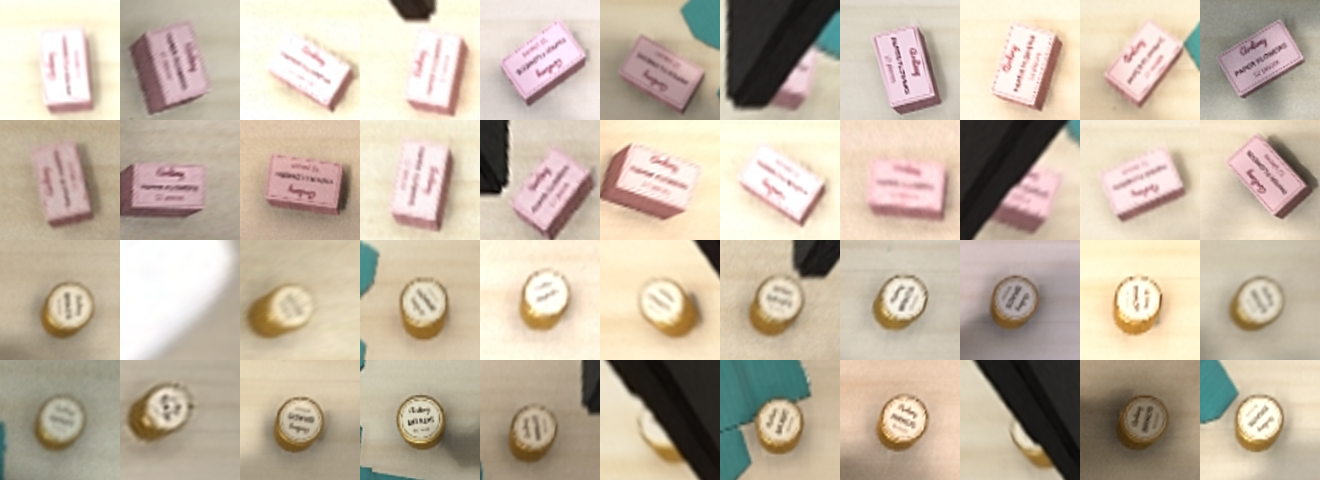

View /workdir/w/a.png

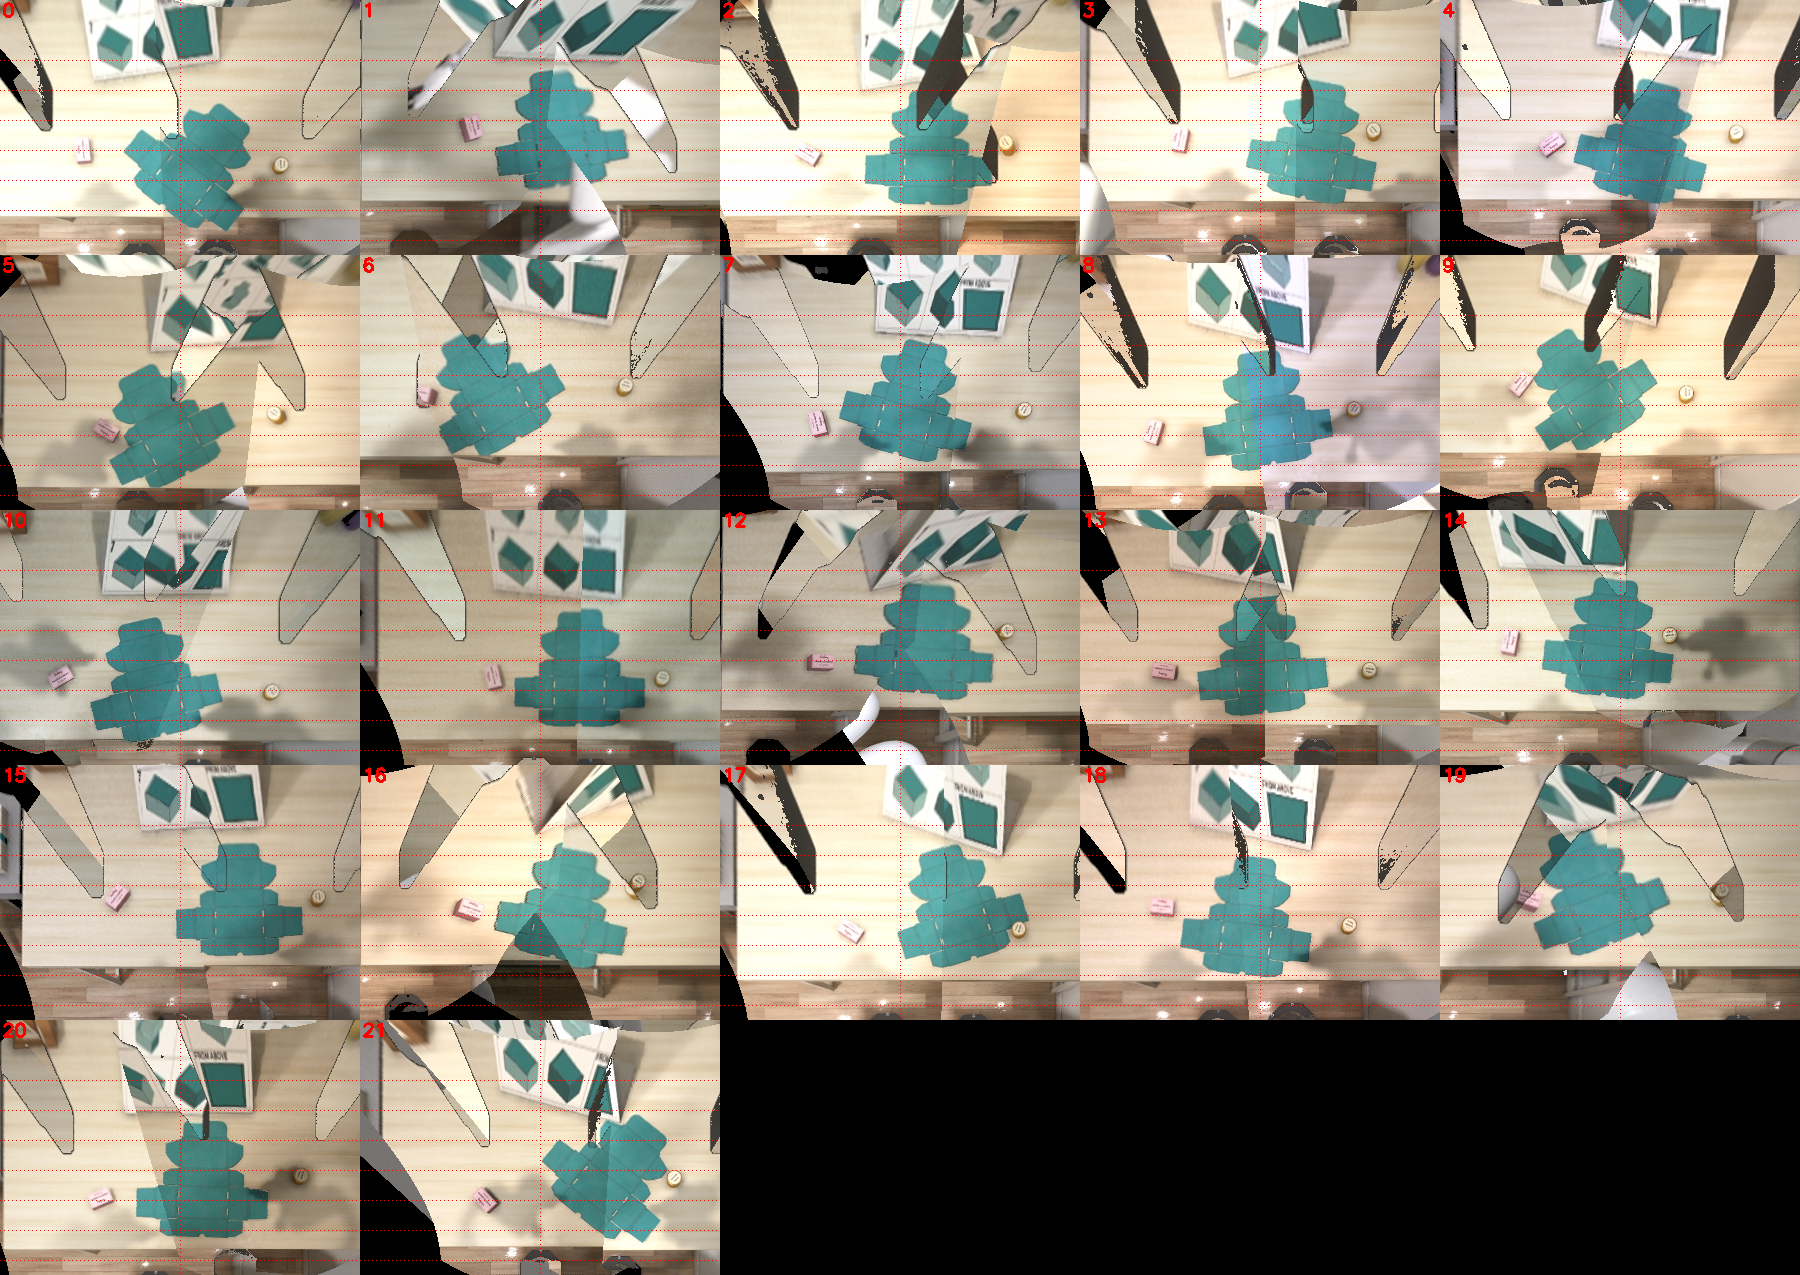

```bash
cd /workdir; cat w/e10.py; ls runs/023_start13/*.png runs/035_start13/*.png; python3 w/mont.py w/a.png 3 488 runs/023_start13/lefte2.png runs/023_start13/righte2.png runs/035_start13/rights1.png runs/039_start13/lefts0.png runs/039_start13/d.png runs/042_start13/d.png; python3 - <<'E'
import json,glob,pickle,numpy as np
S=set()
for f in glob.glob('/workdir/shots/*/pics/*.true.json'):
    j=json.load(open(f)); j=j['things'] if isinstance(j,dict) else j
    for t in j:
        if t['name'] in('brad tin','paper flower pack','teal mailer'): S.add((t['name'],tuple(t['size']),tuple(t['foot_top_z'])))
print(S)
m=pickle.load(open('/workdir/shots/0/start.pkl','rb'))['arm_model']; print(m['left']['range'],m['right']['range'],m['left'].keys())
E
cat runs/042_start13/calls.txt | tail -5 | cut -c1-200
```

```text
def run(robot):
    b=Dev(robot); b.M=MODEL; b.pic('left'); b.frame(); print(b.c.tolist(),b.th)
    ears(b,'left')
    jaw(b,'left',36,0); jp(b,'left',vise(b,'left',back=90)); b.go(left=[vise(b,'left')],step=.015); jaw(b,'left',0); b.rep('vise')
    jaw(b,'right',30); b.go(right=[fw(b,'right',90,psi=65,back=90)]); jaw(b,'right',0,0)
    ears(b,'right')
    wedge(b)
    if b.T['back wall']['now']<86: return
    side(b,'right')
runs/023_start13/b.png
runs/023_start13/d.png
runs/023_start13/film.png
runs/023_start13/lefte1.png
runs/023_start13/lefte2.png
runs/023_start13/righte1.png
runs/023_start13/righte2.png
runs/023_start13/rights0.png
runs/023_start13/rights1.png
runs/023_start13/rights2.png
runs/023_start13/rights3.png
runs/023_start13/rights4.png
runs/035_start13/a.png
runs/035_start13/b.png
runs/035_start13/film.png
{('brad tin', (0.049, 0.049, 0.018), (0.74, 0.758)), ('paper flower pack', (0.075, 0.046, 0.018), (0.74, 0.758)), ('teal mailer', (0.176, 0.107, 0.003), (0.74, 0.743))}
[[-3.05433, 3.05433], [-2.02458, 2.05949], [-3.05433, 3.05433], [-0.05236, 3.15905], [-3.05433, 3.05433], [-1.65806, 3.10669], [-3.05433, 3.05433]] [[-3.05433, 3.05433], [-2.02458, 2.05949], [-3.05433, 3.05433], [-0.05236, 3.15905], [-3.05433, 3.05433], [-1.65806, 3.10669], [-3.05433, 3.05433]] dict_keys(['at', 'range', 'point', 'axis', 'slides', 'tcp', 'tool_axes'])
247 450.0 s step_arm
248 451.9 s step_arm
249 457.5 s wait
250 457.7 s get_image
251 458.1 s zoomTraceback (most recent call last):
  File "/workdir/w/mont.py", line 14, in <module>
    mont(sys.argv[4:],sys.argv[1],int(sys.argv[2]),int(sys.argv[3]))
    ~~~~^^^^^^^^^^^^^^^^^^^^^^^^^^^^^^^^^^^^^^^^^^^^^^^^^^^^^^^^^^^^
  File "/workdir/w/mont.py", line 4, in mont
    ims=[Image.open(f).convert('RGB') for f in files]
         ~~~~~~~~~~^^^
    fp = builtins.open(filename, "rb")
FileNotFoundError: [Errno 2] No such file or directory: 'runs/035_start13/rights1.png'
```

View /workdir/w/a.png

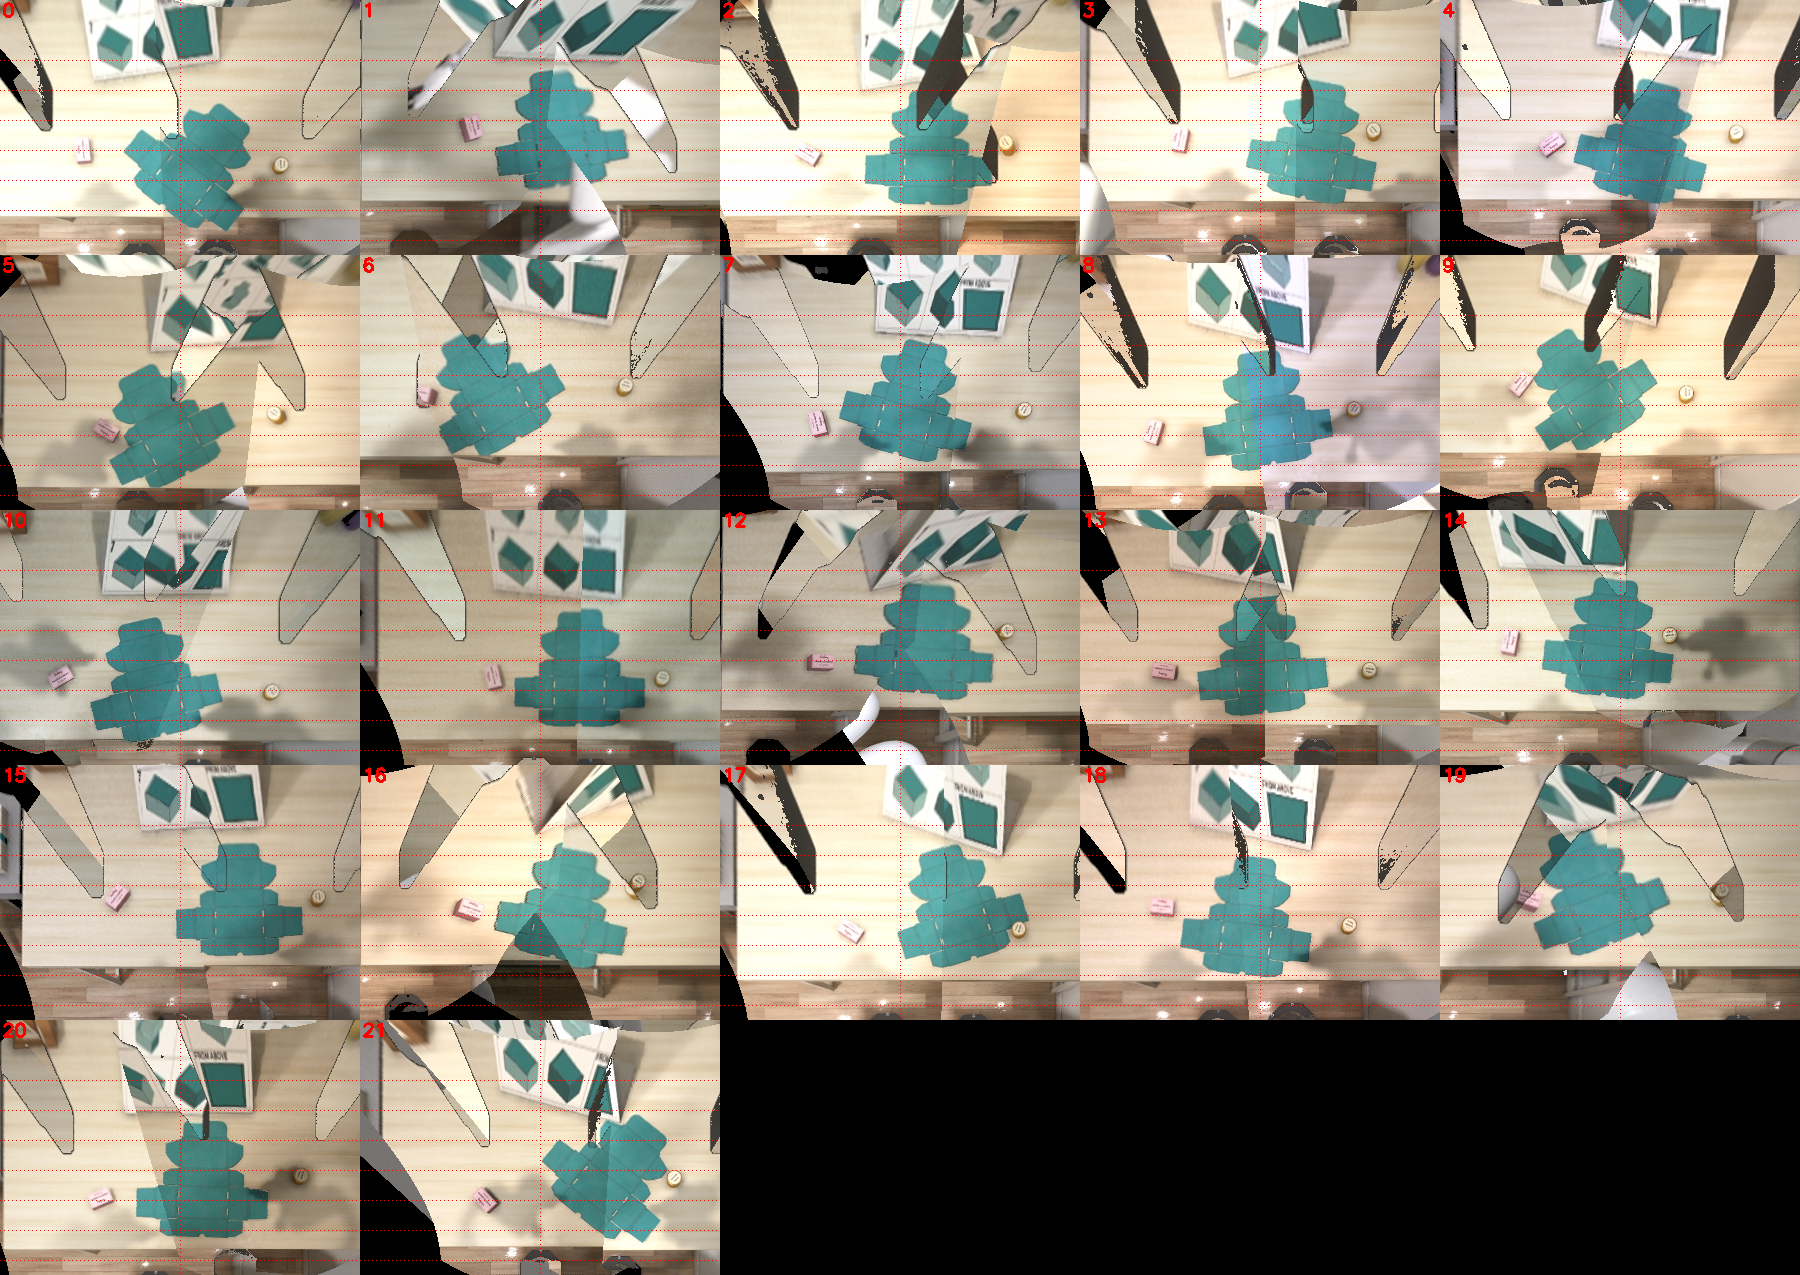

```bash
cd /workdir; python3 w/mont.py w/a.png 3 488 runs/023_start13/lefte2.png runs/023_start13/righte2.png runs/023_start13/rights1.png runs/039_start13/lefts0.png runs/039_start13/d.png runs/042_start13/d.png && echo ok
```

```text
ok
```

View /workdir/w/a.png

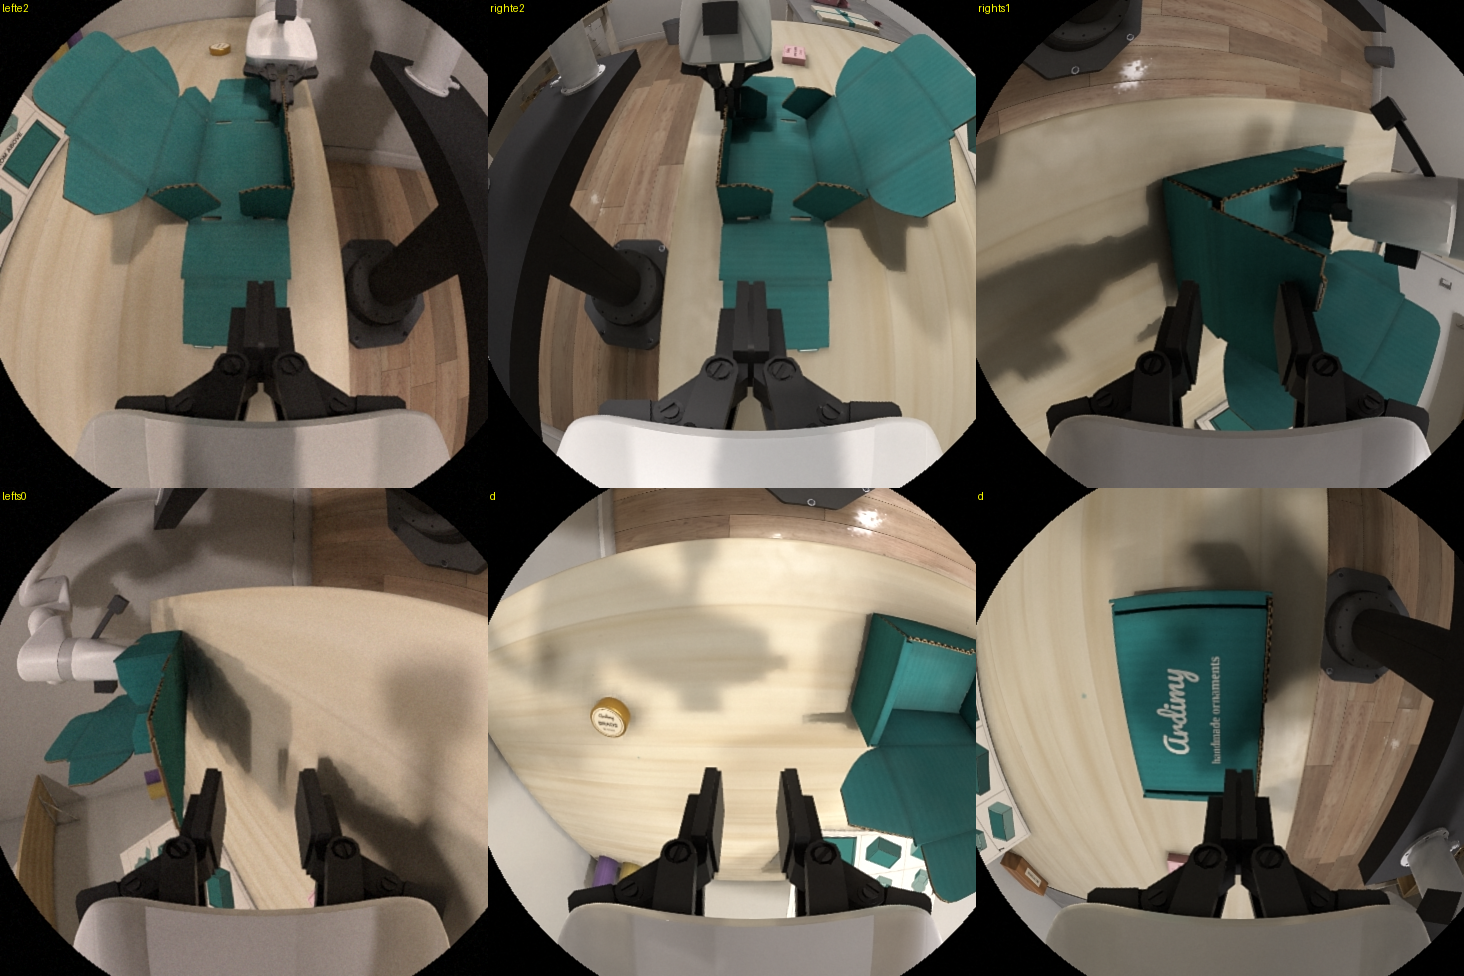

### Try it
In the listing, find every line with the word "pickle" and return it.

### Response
import json,glob,pickle,numpy as np
m=pickle.load(open('/workdir/shots/0/start.pkl','rb'))['arm_model']; print(m['left']['range'],m['right']['range'],m['left'].keys())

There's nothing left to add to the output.